Я усмехнулась. Подробности? После укола у меня одна каша в голове. И боюсь, внятно рассказать не получится, даже если захочу.
22
— Он в реанимации, врачи говорят состояние стабильное, но учитывая степень ранения, большую потерю крови и так далее, что бы сказать точно нужно время. Мы надеемся на лучшее.
Пауза. Приглушенный голос Романа, доносящийся из ванной, замолкает. Жду.
— Она до сих пор в отделении. Молчит. Да, Дина рассказала все, что смогла. Сейчас спит. Еле уложил. Нет, ублюдка так и не нашли. И что именно случилось в кабинете так никому и неизвестно. Нет. Дела подождут. Не могу оставить ее в такой момент.
Я не знала, с кем он говорит по телефону. Я молча лежала и слушала.

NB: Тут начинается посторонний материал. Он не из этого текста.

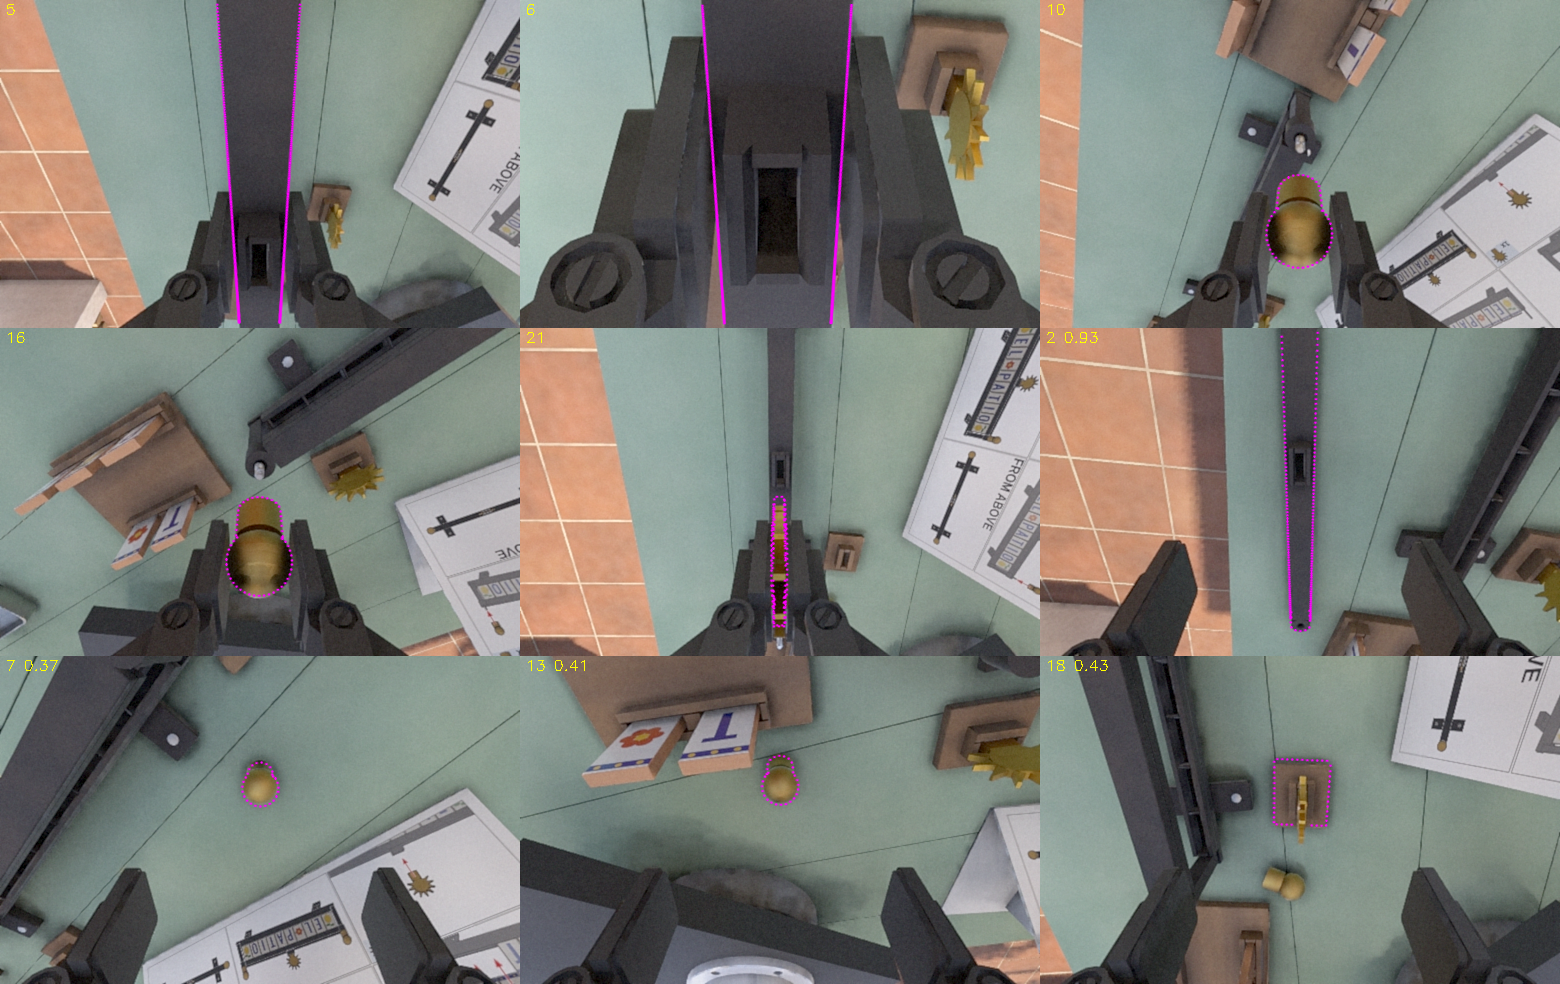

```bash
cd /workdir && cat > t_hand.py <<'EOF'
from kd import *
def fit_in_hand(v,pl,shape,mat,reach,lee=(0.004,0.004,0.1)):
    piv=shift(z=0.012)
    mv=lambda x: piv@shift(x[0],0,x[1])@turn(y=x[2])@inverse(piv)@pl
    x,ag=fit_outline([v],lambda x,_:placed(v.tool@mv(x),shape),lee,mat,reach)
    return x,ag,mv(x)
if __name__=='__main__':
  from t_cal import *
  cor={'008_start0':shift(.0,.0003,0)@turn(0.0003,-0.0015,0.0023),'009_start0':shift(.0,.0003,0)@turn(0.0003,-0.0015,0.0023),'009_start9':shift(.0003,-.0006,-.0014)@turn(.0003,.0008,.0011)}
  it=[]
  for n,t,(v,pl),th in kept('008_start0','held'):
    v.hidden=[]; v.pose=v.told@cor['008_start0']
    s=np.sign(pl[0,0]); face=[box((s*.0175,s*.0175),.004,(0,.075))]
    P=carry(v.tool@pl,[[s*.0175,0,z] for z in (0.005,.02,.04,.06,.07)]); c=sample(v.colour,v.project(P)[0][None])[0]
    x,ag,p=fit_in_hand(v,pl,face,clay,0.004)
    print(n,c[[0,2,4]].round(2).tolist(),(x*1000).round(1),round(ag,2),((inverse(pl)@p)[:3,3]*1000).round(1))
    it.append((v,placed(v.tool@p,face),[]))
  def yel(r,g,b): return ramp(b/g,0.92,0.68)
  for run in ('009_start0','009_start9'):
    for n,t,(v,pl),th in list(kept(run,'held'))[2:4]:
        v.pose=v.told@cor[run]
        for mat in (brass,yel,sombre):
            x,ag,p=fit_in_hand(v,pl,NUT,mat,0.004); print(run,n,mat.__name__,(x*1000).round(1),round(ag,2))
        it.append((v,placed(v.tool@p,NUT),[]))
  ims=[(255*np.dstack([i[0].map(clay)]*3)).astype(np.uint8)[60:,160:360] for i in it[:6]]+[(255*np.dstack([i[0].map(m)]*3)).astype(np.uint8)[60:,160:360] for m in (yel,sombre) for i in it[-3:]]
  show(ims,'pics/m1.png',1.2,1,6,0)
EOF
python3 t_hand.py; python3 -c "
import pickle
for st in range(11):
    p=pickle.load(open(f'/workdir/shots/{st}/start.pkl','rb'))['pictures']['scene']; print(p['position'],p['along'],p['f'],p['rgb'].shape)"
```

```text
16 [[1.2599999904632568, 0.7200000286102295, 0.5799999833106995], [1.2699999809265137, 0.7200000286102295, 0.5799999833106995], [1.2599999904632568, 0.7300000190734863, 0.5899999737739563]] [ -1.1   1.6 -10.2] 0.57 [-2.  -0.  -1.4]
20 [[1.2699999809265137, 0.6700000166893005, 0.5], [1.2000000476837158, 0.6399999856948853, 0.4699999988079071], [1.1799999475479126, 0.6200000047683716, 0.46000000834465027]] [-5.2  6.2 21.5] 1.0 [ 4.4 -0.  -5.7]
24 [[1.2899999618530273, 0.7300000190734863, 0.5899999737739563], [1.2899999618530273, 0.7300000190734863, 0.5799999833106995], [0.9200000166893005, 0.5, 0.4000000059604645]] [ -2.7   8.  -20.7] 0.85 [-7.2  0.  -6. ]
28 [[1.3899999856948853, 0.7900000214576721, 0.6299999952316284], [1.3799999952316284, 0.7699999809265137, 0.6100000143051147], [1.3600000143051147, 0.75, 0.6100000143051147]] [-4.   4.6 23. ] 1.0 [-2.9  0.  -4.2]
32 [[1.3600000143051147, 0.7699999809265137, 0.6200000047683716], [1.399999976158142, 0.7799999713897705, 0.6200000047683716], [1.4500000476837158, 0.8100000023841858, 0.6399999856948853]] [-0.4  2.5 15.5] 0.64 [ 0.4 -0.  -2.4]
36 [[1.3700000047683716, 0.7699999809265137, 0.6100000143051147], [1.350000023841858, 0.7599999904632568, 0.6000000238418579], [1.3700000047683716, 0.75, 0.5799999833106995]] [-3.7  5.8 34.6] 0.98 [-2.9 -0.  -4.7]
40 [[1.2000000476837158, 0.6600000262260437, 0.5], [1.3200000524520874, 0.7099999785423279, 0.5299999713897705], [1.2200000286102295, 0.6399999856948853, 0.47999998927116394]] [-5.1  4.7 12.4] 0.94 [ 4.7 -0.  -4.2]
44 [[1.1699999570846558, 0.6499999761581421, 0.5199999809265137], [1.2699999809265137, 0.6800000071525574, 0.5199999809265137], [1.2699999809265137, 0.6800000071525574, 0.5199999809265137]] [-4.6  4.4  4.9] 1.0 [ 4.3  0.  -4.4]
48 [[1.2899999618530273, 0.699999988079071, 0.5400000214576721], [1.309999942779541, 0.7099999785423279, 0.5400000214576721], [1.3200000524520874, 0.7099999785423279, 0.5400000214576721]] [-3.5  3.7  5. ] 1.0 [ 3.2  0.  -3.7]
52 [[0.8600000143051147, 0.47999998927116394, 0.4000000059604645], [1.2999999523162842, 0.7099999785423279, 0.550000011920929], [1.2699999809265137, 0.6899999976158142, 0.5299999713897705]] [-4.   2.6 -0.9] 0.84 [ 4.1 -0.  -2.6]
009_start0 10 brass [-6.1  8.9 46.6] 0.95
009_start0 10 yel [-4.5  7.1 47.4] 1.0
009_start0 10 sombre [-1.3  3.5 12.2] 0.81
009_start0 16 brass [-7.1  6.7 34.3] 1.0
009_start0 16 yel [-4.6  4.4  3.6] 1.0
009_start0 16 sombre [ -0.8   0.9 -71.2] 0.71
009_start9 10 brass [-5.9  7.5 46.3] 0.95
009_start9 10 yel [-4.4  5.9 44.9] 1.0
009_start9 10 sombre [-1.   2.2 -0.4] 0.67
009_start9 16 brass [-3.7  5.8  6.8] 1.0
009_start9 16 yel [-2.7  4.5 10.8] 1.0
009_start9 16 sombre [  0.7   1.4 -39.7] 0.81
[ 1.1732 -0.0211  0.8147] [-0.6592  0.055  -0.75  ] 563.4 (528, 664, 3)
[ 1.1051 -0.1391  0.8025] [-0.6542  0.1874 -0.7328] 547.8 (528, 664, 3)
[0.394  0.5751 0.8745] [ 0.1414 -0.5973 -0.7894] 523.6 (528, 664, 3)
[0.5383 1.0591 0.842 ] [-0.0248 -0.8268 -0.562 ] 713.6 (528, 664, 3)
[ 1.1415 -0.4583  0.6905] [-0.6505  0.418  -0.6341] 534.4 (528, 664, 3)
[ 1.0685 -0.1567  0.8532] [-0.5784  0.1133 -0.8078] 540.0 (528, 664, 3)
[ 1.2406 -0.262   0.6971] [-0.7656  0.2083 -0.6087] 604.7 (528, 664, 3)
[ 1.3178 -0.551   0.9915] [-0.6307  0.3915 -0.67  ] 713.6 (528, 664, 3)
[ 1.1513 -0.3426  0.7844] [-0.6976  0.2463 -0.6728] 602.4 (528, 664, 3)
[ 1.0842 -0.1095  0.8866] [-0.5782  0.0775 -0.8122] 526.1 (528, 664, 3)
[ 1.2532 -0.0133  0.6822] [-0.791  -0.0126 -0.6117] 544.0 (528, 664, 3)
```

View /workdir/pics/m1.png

Ничего не чувствуя, словно и я это не я вовсе, а кто-то другой, не имеющий ко мне никакого отношения.
Моя комната стала чужой. Сквозь шторы на окнах упорно пробивался солнечный свет, ложился лучами на одеяло, которым так заботливо укутал меня Роман. И я наблюдала за этими лучиками, не понимая, как за окном может стоять такой прекрасный день, когда на душе у меня сейчас чернее чем в самую глухую ночь. Никогда не испытывала подобного, даже когда мама ушла от нас, даже когда не стало бабули, смерть которой я долго оплакивала, мне не было так больно, так страшно, словно мир не только перевернулся, а разбился вдребезги у моих ног. А потом я провалилась в сон. Сопротивляться действию успокоительного не осталось сил.

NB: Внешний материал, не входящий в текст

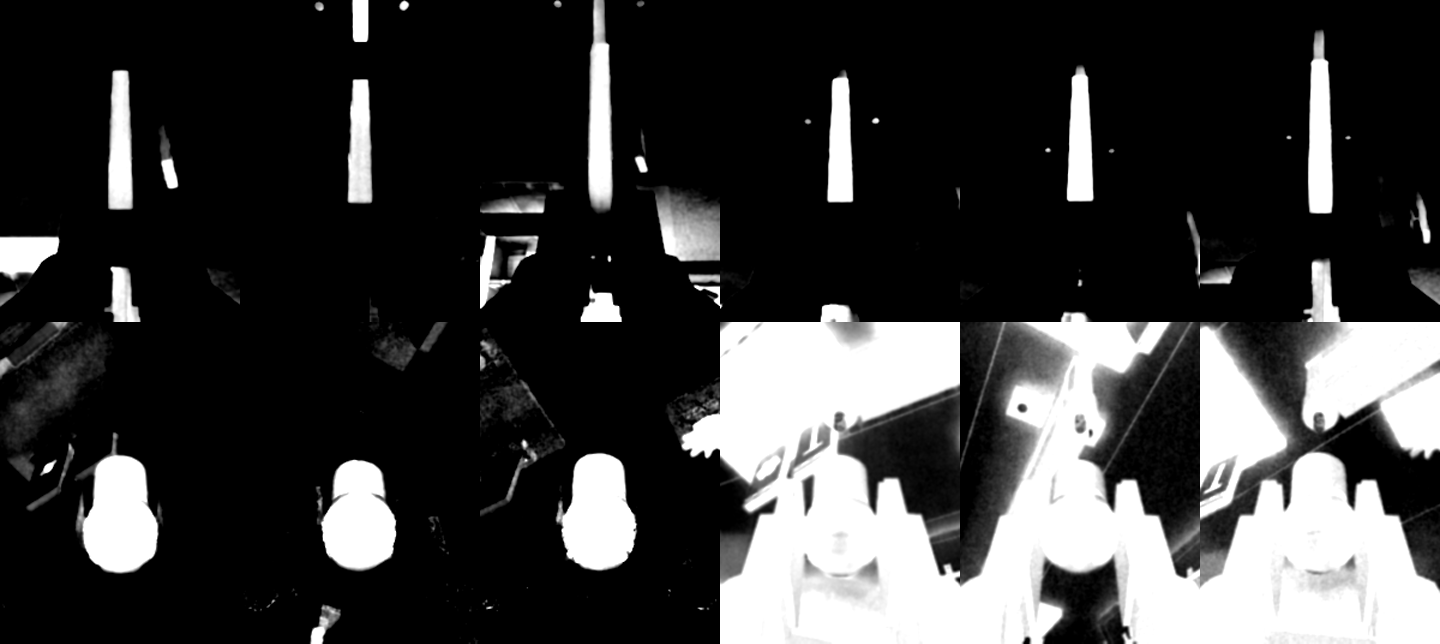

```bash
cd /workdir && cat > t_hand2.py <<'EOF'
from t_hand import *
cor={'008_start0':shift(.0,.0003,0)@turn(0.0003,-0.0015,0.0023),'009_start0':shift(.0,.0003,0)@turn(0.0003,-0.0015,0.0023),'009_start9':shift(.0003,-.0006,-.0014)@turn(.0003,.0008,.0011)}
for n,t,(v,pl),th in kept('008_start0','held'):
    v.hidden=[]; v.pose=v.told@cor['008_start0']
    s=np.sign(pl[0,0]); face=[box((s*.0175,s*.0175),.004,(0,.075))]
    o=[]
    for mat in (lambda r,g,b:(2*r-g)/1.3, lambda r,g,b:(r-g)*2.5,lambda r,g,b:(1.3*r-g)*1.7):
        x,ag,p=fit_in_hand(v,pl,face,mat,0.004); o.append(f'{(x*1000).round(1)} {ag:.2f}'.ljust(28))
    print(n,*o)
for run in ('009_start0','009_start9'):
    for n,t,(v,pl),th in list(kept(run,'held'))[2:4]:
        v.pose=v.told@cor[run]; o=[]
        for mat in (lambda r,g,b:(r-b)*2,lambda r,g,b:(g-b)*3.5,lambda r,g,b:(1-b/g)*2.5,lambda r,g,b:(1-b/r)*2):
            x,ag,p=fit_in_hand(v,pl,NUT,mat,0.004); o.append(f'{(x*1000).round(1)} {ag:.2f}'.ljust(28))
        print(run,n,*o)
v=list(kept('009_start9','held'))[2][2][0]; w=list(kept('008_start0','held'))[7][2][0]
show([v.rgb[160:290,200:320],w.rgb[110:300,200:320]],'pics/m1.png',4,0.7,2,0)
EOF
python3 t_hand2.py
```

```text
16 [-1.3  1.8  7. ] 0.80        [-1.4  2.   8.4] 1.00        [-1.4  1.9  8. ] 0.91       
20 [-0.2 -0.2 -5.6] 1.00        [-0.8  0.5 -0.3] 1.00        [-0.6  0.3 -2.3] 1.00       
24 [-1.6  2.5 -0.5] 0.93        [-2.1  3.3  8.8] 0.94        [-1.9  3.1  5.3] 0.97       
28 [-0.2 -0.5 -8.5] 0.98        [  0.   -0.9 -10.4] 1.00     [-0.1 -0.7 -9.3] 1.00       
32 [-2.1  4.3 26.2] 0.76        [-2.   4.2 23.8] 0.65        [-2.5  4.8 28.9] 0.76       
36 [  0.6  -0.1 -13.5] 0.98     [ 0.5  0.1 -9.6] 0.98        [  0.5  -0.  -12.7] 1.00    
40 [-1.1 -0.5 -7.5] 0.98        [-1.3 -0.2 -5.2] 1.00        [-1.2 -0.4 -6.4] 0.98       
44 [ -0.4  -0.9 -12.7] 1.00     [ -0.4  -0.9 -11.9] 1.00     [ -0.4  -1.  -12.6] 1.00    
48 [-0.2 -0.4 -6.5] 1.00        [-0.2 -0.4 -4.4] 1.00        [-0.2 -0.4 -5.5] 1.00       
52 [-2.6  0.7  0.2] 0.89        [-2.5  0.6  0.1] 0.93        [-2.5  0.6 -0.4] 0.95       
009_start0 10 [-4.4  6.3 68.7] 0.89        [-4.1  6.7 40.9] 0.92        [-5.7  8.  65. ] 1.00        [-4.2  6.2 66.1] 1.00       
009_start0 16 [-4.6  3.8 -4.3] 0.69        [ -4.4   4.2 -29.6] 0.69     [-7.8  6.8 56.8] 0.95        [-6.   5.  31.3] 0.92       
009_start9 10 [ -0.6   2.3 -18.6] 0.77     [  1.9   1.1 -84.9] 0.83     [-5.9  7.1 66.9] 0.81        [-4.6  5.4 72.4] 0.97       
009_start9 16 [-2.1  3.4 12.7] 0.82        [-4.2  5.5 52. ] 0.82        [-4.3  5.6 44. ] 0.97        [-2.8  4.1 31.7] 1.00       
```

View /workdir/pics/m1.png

Мне снился снег. Белый, слепящий глаза снег. Он лежал, укрывая одеялом зеленую траву, укутывал листья и ветви деревьев, склонял к земле своей тяжестью цветы. Все вокруг ходили в шапках и теплых куртках и пальто, кутались в шарфы. И я куталась, заматывая широкий шарф-платок, пытаясь укрыться от пронизывающего ветра, прятала покрасневшие на холоде руки в варежки и не понимала почему? Почему снег до сих пор не растаял? Ведь на дворе август месяц. А у нас наступила зима.

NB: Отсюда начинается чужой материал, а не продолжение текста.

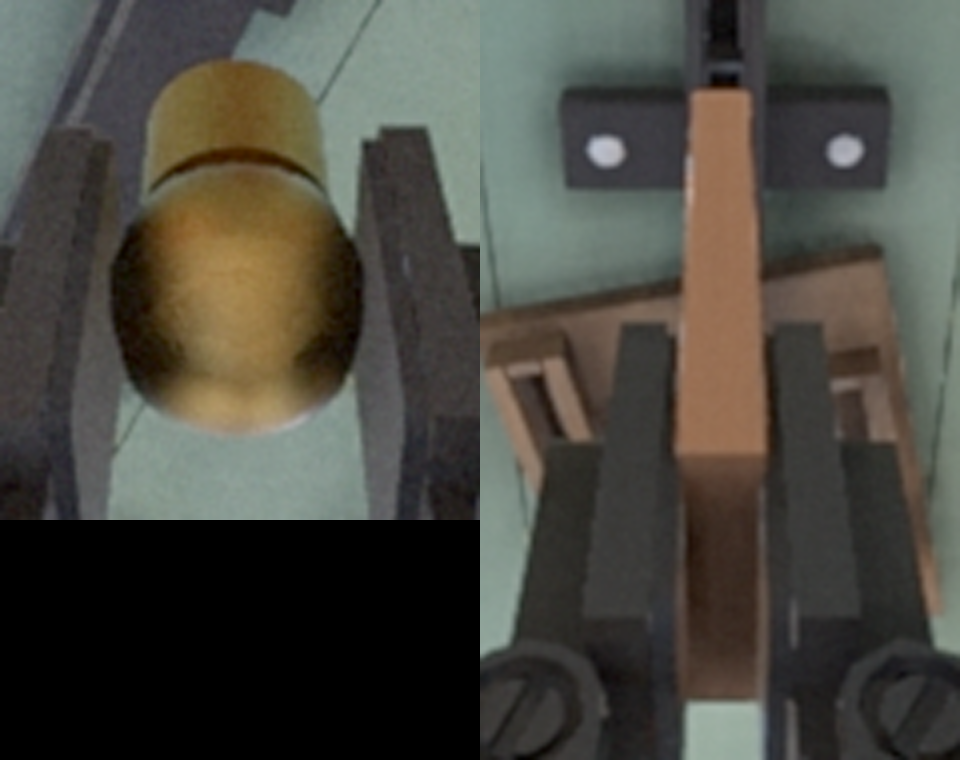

Настоящая, морозная и такая тоскливая зима. Погода сыграла злую шутку. И я не хочу зиму. От нее на душе еще хуже, от нее мое сердце покрывается коркой льда. И чем дальше в зиму, тем эта корка становится все толще и толще, день ото дня. Я видела своих знакомых и бывших коллег по работе. И никому не было дело до холода, до жуткой аномальной зимы летом. Одна я сжималась в страхе, как будто белые снежинки, падающие на подставленные ладони, несли с собой дурное предзнаменование.